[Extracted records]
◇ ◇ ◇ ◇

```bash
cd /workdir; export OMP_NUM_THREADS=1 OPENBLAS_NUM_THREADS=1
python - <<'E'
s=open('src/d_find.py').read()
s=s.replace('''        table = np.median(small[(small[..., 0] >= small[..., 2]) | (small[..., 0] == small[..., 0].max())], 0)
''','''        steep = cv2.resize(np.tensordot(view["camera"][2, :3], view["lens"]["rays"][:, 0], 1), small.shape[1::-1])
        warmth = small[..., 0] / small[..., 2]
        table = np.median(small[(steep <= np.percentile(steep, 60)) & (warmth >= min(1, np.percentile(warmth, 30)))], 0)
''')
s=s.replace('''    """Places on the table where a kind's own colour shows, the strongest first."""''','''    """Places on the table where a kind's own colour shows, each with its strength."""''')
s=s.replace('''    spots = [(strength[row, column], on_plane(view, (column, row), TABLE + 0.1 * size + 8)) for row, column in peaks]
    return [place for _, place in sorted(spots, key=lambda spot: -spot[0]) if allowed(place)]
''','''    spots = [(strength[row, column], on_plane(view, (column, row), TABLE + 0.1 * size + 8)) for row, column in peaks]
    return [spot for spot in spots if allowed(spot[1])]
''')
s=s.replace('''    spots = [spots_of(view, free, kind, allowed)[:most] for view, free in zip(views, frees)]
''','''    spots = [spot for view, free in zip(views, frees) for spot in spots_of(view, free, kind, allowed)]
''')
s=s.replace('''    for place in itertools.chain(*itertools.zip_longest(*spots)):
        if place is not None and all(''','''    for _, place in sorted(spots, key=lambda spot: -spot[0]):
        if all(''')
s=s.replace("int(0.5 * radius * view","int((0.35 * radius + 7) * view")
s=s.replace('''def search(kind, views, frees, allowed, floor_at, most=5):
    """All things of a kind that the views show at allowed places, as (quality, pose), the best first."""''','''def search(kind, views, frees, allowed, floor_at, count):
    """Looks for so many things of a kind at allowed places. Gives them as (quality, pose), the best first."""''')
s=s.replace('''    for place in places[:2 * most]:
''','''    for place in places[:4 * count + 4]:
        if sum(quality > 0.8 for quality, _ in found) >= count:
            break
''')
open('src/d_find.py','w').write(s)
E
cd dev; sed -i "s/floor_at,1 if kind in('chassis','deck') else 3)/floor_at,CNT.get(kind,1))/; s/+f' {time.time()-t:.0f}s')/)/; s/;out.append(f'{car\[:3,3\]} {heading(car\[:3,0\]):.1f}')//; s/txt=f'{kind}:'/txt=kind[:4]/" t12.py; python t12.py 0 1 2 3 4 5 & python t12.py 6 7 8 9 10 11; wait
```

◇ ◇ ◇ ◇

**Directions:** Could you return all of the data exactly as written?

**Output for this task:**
```bash
cd /workdir; export OMP_NUM_THREADS=1 OPENBLAS_NUM_THREADS=1
python - <<'E'
s=open('src/d_find.py').read()
s=s.replace('''        table = np.median(small[(small[..., 0] >= small[..., 2]) | (small[..., 0] == small[..., 0].max())], 0)
''','''        steep = cv2.resize(np.tensordot(view["camera"][2, :3], view["lens"]["rays"][:, 0], 1), small.shape[1::-1])
        warmth = small[..., 0] / small[..., 2]
        table = np.median(small[(steep <= np.percentile(steep, 60)) & (warmth >= min(1, np.percentile(warmth, 30)))], 0)
''')
s=s.replace('''    """Places on the table where a kind's own colour shows, the strongest first."""''','''    """Places on the table where a kind's own colour shows, each with its strength."""''')
s=s.replace('''    spots = [(strength[row, column], on_plane(view, (column, row), TABLE + 0.1 * size + 8)) for row, column in peaks]
    return [place for _, place in sorted(spots, key=lambda spot: -spot[0]) if allowed(place)]
''','''    spots = [(strength[row, column], on_plane(view, (column, row), TABLE + 0.1 * size + 8)) for row, column in peaks]
    return [spot for spot in spots if allowed(spot[1])]
''')
s=s.replace('''    spots = [spots_of(view, free, kind, allowed)[:most] for view, free in zip(views, frees)]
''','''    spots = [spot for view, free in zip(views, frees) for spot in spots_of(view, free, kind, allowed)]
''')
s=s.replace('''    for place in itertools.chain(*itertools.zip_longest(*spots)):
        if place is not None and all(''','''    for _, place in sorted(spots, key=lambda spot: -spot[0]):
        if all(''')
s=s.replace("int(0.5 * radius * view","int((0.35 * radius + 7) * view")
s=s.replace('''def search(kind, views, frees, allowed, floor_at, most=5):
    """All things of a kind that the views show at allowed places, as (quality, pose), the best first."""''','''def search(kind, views, frees, allowed, floor_at, count):
    """Looks for so many things of a kind at allowed places. Gives them as (quality, pose), the best first."""''')
s=s.replace('''    for place in places[:2 * most]:
''','''    for place in places[:4 * count + 4]:
        if sum(quality > 0.8 for quality, _ in found) >= count:
            break
''')
open('src/d_find.py','w').write(s)
E
cd dev; sed -i "s/floor_at,1 if kind in('chassis','deck') else 3)/floor_at,CNT.get(kind,1))/; s/+f' {time.time()-t:.0f}s')/)/; s/;out.append(f'{car\[:3,3\]} {heading(car\[:3,0\]):.1f}')//; s/txt=f'{kind}:'/txt=kind[:4]/" t12.py; python t12.py 0 1 2 3 4 5 & python t12.py 6 7 8 9 10 11; wait
```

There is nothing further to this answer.